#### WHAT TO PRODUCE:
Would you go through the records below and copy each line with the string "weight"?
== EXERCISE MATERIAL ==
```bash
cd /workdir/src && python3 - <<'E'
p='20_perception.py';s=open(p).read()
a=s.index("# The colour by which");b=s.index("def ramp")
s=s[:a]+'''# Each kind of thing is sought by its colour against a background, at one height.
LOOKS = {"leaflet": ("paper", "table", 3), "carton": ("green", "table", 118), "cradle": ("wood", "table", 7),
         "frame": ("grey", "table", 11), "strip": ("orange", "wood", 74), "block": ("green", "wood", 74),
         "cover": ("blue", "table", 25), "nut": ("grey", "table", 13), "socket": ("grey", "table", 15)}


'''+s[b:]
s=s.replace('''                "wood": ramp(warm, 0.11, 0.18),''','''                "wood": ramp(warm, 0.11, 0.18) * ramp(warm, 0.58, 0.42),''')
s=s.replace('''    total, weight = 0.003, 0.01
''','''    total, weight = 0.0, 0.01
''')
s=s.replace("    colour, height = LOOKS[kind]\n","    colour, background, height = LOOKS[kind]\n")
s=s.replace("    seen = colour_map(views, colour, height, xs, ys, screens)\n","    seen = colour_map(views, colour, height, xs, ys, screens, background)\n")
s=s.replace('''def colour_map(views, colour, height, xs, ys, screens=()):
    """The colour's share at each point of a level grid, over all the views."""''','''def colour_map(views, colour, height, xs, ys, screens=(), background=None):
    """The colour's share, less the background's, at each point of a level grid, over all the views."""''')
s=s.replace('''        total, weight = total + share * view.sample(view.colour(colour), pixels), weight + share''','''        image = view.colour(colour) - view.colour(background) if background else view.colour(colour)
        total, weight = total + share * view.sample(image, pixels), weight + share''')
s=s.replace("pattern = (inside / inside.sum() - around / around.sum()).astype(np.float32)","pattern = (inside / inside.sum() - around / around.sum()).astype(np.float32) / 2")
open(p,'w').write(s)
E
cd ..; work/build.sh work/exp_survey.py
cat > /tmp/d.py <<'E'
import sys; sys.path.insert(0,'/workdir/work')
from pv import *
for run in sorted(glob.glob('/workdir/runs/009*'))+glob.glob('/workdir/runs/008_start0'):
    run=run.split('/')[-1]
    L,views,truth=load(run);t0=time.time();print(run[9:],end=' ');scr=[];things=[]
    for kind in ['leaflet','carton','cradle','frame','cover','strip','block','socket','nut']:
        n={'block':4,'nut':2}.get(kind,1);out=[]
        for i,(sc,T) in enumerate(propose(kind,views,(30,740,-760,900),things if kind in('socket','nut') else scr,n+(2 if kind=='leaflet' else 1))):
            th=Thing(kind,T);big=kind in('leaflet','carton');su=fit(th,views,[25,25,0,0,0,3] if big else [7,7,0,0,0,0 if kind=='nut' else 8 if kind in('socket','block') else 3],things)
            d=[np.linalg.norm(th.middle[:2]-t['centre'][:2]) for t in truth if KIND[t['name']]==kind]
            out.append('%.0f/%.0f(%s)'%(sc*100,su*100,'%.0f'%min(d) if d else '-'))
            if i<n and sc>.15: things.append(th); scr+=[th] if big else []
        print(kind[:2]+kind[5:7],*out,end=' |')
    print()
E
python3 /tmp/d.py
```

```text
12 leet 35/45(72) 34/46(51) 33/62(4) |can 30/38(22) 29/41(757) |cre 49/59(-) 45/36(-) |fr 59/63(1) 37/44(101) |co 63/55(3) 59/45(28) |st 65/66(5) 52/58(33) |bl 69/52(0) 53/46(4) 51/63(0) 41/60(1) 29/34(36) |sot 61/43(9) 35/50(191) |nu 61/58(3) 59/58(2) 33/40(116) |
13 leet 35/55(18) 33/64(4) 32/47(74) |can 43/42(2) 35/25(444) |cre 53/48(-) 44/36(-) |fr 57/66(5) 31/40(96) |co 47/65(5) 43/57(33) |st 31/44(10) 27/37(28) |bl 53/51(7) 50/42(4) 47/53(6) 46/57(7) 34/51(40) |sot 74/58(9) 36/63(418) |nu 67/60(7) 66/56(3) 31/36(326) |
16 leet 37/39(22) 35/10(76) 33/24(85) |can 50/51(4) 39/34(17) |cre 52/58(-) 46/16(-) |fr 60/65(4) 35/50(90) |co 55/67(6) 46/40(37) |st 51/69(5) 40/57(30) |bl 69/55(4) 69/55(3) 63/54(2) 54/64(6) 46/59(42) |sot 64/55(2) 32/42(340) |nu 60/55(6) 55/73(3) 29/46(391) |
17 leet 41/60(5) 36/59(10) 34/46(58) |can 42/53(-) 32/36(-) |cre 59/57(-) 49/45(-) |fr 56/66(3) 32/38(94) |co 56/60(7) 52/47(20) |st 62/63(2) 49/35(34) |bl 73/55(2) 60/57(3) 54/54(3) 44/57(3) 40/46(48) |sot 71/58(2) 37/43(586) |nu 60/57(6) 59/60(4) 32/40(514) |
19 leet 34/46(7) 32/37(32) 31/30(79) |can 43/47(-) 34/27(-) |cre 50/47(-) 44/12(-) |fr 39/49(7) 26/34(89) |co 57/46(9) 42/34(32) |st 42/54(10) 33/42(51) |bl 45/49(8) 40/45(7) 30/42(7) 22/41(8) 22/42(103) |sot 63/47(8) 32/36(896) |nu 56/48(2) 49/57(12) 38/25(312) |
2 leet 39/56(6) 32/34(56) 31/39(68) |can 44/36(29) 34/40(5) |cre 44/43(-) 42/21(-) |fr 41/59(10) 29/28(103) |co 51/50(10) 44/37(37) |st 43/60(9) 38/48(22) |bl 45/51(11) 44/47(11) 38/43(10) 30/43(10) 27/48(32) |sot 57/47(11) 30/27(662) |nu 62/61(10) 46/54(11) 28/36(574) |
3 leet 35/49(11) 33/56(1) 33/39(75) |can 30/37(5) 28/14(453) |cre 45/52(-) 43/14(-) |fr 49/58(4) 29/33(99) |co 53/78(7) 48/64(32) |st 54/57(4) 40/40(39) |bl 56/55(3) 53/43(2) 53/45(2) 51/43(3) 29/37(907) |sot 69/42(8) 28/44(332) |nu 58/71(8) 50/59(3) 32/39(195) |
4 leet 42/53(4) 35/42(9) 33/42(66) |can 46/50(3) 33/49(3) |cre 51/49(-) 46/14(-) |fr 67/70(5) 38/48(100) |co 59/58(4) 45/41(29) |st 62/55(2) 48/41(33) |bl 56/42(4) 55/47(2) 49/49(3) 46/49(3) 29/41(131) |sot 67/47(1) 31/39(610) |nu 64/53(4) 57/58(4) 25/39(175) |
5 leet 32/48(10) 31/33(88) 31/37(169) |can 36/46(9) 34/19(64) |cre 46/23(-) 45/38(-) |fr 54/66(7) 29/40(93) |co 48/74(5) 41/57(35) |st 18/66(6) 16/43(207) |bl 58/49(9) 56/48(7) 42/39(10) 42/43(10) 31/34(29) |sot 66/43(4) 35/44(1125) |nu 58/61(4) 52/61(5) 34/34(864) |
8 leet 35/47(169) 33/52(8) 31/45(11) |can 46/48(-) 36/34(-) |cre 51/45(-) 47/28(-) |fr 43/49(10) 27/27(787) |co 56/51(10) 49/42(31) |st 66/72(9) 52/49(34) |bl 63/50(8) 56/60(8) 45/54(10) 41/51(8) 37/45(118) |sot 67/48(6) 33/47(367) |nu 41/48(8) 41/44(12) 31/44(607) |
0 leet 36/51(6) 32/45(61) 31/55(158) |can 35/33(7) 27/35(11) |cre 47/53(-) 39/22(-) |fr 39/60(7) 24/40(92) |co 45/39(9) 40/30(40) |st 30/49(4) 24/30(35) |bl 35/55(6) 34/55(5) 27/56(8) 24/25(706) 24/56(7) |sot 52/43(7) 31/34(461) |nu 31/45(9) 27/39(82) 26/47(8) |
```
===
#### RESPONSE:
s=s.replace('''    total, weight = 0.003, 0.01
''','''    total, weight = 0.0, 0.01
s=s.replace('''        total, weight = total + share * view.sample(view.colour(colour), pixels), weight + share''','''        image = view.colour(colour) - view.colour(background) if background else view.colour(colour)
        total, weight = total + share * view.sample(image, pixels), weight + share''')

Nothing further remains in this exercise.